Helllloooo! Take the money that’s going to the Healthcare Insurance Mafia and give it to the PO — duhhhhhhhhhh.
Problem solved.
the insurance industry would adamantly opposed the new regulations (no denial, no rescission) unless they got the universal mandate. So their arguments to conservatives of both parties would be to oppose regulation alone on the grounds it’s not fair. It’s not clear we could get 60 votes. There are some states that already outlaw some of these practices, but without mandates, but I don’t know what there experiences have been.
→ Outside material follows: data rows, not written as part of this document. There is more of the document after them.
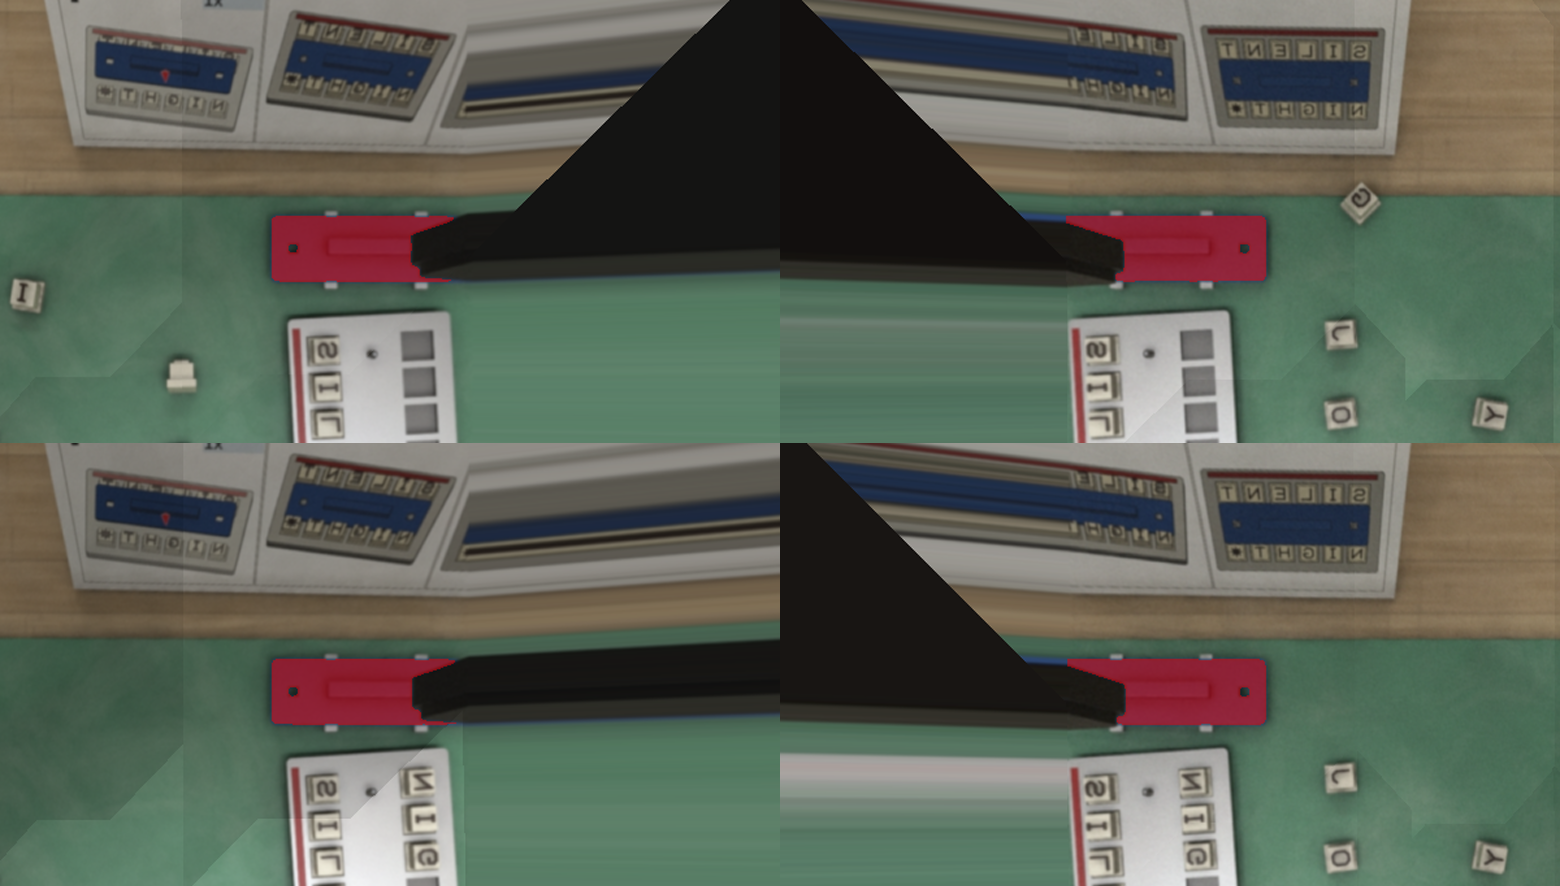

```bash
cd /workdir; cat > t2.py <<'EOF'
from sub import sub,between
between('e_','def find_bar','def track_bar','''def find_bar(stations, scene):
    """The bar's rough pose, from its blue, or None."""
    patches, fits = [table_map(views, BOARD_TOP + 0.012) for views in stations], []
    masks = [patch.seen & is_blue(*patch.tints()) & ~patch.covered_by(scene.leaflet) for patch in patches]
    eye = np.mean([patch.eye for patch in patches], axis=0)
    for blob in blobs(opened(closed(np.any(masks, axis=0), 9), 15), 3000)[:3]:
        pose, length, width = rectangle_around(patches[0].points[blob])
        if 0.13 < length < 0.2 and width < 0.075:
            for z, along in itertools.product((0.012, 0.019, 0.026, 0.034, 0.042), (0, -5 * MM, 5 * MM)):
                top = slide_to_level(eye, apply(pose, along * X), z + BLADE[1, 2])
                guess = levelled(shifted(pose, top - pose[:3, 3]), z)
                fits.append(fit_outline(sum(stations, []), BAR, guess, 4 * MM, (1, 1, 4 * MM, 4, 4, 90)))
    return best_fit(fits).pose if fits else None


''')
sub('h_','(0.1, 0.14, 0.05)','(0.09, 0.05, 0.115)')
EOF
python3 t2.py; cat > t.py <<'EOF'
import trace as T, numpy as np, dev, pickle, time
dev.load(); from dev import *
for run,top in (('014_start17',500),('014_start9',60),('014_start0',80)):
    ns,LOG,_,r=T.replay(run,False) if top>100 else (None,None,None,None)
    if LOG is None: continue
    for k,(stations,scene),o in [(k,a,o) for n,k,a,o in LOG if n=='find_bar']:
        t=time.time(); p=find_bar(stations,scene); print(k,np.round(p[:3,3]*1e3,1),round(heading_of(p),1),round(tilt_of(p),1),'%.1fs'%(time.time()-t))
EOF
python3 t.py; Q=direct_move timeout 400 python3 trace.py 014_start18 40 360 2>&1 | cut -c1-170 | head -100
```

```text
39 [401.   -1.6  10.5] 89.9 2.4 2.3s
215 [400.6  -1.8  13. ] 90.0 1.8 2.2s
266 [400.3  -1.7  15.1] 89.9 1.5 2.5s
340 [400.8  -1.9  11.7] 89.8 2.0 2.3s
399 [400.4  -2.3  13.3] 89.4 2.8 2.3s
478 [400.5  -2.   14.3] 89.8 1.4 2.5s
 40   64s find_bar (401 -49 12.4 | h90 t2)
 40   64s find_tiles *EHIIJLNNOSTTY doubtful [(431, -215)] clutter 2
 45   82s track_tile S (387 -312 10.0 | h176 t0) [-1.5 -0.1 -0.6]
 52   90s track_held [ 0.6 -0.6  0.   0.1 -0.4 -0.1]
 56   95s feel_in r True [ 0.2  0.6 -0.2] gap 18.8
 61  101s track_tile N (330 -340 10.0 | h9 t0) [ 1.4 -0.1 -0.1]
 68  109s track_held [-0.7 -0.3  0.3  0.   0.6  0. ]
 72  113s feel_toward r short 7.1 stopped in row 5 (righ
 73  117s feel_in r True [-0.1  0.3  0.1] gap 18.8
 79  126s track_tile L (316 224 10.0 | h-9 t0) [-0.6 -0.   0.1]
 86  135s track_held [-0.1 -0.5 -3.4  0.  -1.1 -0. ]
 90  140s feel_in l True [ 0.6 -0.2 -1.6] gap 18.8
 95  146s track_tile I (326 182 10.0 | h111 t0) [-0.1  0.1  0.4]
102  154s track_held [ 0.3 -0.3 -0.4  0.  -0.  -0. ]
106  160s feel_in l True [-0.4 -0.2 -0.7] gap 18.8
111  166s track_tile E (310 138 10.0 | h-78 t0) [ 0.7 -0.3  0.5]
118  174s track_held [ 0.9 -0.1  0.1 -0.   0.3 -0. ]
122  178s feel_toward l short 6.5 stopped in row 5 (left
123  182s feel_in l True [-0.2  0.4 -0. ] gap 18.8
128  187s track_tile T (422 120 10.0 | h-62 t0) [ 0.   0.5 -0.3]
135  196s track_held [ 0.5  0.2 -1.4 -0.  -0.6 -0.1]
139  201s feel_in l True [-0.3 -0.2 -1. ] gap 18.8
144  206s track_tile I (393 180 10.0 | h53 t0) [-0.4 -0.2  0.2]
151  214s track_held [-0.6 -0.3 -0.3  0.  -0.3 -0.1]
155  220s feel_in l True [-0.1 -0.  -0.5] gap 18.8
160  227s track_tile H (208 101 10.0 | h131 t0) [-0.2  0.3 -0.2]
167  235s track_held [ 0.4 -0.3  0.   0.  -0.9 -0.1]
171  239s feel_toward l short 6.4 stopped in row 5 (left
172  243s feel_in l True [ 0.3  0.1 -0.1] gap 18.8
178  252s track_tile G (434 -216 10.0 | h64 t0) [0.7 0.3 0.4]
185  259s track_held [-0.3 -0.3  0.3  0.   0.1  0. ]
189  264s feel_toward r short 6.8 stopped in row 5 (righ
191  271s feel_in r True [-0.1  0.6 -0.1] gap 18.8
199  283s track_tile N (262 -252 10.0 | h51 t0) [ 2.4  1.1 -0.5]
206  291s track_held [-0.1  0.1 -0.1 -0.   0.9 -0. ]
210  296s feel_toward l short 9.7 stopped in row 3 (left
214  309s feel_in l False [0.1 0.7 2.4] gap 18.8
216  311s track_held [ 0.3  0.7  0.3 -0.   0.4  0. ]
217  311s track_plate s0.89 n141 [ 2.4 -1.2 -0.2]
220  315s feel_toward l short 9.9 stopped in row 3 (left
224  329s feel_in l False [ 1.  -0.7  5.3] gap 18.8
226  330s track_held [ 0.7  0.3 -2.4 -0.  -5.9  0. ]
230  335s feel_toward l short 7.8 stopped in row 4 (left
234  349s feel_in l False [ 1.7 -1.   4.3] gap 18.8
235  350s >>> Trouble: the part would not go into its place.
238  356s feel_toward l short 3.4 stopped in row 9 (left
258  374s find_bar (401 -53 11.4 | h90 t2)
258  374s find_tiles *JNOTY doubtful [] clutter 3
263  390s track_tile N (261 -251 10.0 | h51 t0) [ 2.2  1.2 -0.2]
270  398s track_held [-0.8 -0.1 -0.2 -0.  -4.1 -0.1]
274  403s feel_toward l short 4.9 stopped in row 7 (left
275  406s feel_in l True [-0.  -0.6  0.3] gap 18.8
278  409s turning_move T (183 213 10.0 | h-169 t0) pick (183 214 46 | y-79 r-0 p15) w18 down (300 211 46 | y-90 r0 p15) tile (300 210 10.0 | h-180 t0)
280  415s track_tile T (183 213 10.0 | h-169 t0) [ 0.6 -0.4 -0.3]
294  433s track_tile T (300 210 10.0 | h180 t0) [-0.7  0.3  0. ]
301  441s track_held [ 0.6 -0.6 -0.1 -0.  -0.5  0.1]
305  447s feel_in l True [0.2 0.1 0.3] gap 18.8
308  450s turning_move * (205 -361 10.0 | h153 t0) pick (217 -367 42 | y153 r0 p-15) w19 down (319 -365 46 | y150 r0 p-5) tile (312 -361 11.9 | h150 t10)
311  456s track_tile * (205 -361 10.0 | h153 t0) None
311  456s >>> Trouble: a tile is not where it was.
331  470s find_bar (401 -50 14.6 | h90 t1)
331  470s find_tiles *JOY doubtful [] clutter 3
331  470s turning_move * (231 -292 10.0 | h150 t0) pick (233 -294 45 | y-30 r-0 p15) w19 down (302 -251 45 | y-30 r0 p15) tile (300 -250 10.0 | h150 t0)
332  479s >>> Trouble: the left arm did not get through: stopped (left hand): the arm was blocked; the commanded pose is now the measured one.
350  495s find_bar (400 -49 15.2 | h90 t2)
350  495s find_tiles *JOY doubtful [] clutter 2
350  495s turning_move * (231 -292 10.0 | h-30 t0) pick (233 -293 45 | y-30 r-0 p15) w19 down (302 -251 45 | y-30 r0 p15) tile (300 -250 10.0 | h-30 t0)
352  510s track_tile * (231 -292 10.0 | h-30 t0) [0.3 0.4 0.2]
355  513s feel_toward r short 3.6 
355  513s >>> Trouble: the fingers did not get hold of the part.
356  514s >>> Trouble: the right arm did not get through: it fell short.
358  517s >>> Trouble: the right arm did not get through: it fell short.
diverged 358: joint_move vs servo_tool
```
Also, wrt to expanding Medicare, it’s important to phase that in carefully, as by lowering the eligibility age. An opt-in, or opt-out policy for everyone would probably result in advsere selection and Medicare would have a difficult time controlling costs. On the other hand, the higher costs of treating sick people has to be borne somewhere, so it might as well be in a function public system, since the mechanisms for forcing the private sector to carry that risk would be very difficult to design. The incentives would encourage the private insurers to game their way out of coverage, just as they do now with fraudulent rescission practices.
Yes, I agree. What do you think could be done to lower the eligibility age this year? Do you think that lowering the eligibility age to 55 would be feasible? 45? 35? I guess this would depend on the intensity of conflict and what Blue Dogs will tolerate.
what blue dogs will tolerate .. eh ?? the damn blue dogs need to start acting like democrats .. or get out … damn DINO’s .. they’re killin’ us .. literally …
Heres how that will work. Any one who’s had to take out student loans to pay for college already know. the insurance companies will find out what the max is the government will pay, and premiums, co pays, and deductibles will be exactly TWICE that amount. Kill this bill it is unconscionable.
Not by age, by income.
but it wont make it through, because the WH dosent WANT it to make it through. if anything is clear to me now it that the white house “bargained” that away long ago. this is about “prexisting conditions” for “mandates”. Jonathan alter was on TV today practically begging shulz’s audience to “be reasonable”. that was disgusting. that clown up there begging people who have nothing, to consent to be forced(by law) to pay for a worthless product they already cant afford…for what? so alter can keep his insurance when he leaves newsweek?? im gonna throw up
Hi JKat, I agree the Blue Dogs are certainly not folks who adhere to the central values of the Democratic Party. But people like Baucus, Ben Nelson, and Blanche Lincoln could be defeated in democratic primaries if their constituents were willing. So, ultimately, the responsibility goes back to the electorates in those states. We have to admit that Republicans from those states would be even worse.